The light sensing organelle of photoreceptor cells is a modified primary cilium, called the outer segment. The outer segment is massive compared to a prototypic primary cilia because it houses hundreds of flattened, light sensitive membrane “discs” that enable this organelle to detect as little of light as a single photon. To cope with photooxidative damage, photoreceptor cells must continuously renew their disc membranes. This is accomplished by the constant formation of new discs at the outer segment base and the engulfment of old discs from outer segment tips by the retinal pigment epithelium. The daily turnover of disc membranes is so enormous that the retinal pigment epithelial cells phagocytize more material than any other cells in the body. For this reason, even a slight defect in disc renewal can lead to inherited retinal dystrophy resulting in incurable blindness in humans.
Discs are formed by membrane evagination
Photoreceptor disc formation occurs at the base of the outer segment in a series of well-defined steps. First, the ciliary plasma membrane protrudes outward forming a broad membrane evagination which is connected to the cilium. Second, this membrane evagination completely flattens and expands until it is the full diameter of the outer segment. Finally, in a process resembling endocytosis, the outer segment plasma membrane wraps around the circumference of the evagination, enclosing it inside of the outer segment as a disc membrane.
How does the actin cytoskeleton drive disc formation?
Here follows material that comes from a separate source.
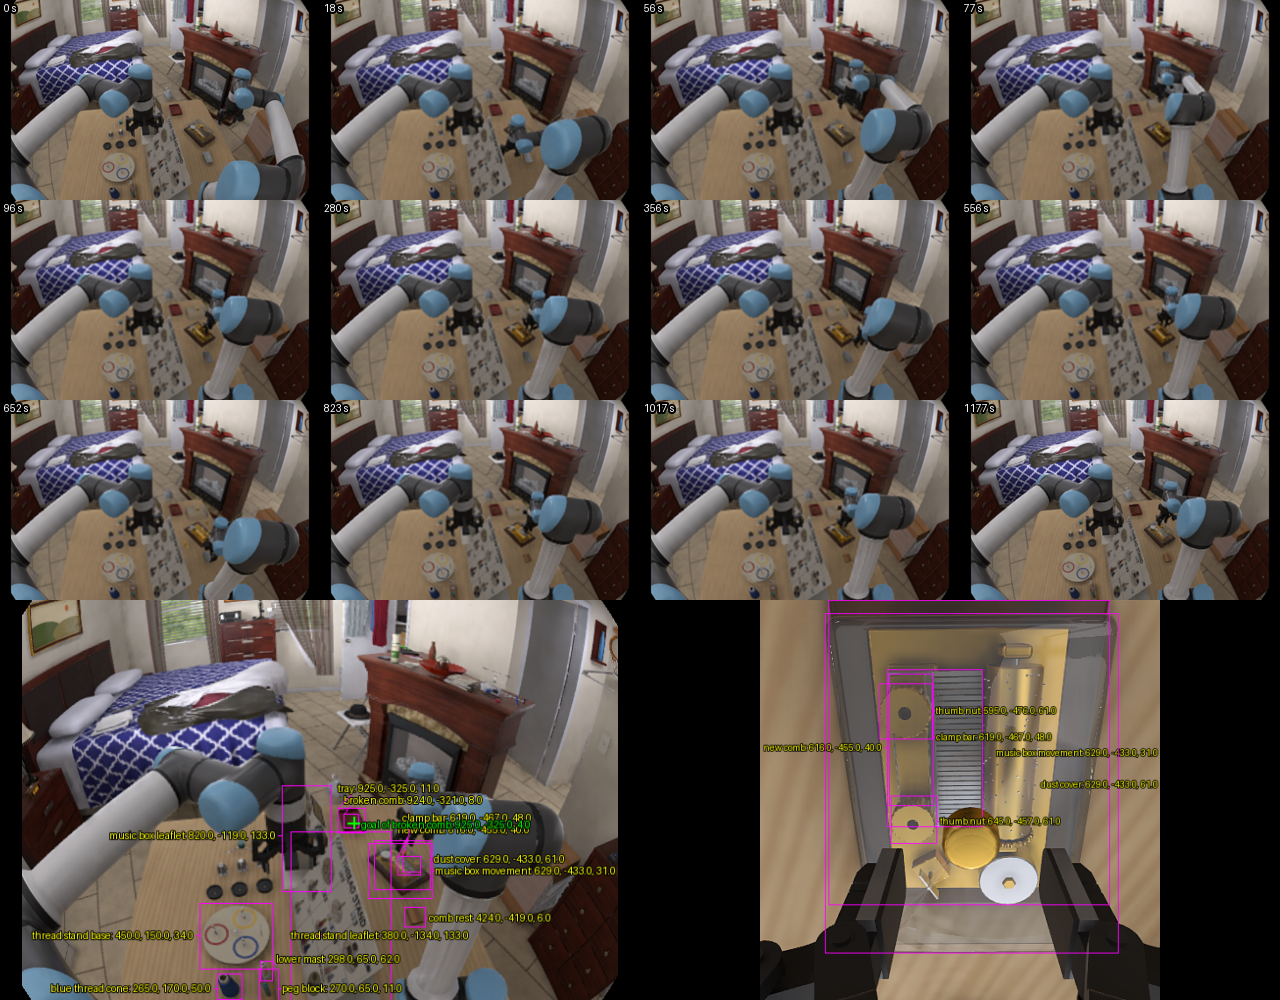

The first step of disc formation is crucial and relies on the action of the actin cytoskeleton. The biochemical force generated by the polymerization of actin pushes on the ciliary plasma membrane to create each nascent disc evagination. The machinery driving this actin polymerization is called Arp2/3, a seven-subunit protein complex that induces actin polymerization in a branched manner. After F-actin pushes the membrane outwards, it must depolymerize to allow the evagination to flatten. This cycle occurs up to 100 times a day in each photoreceptor cell and is analogous to other Arp2/3 driven protrusions of the plasma membrane like the lamellipodia. Interestingly, the actin network driving disc formation has specialized proteins which are only found in photoreceptor cells and the precise molecular mechanisms of actin dynamics at the site of disc formation are unknown. This actin-dependent step is crucial for building the outer segment and defects in the process lead to dysmorphic outer segments, death of photoreceptor cells and complete blindness. Therefore, a major focus of the Spencer lab is to understand how this actin network functions at the molecular level.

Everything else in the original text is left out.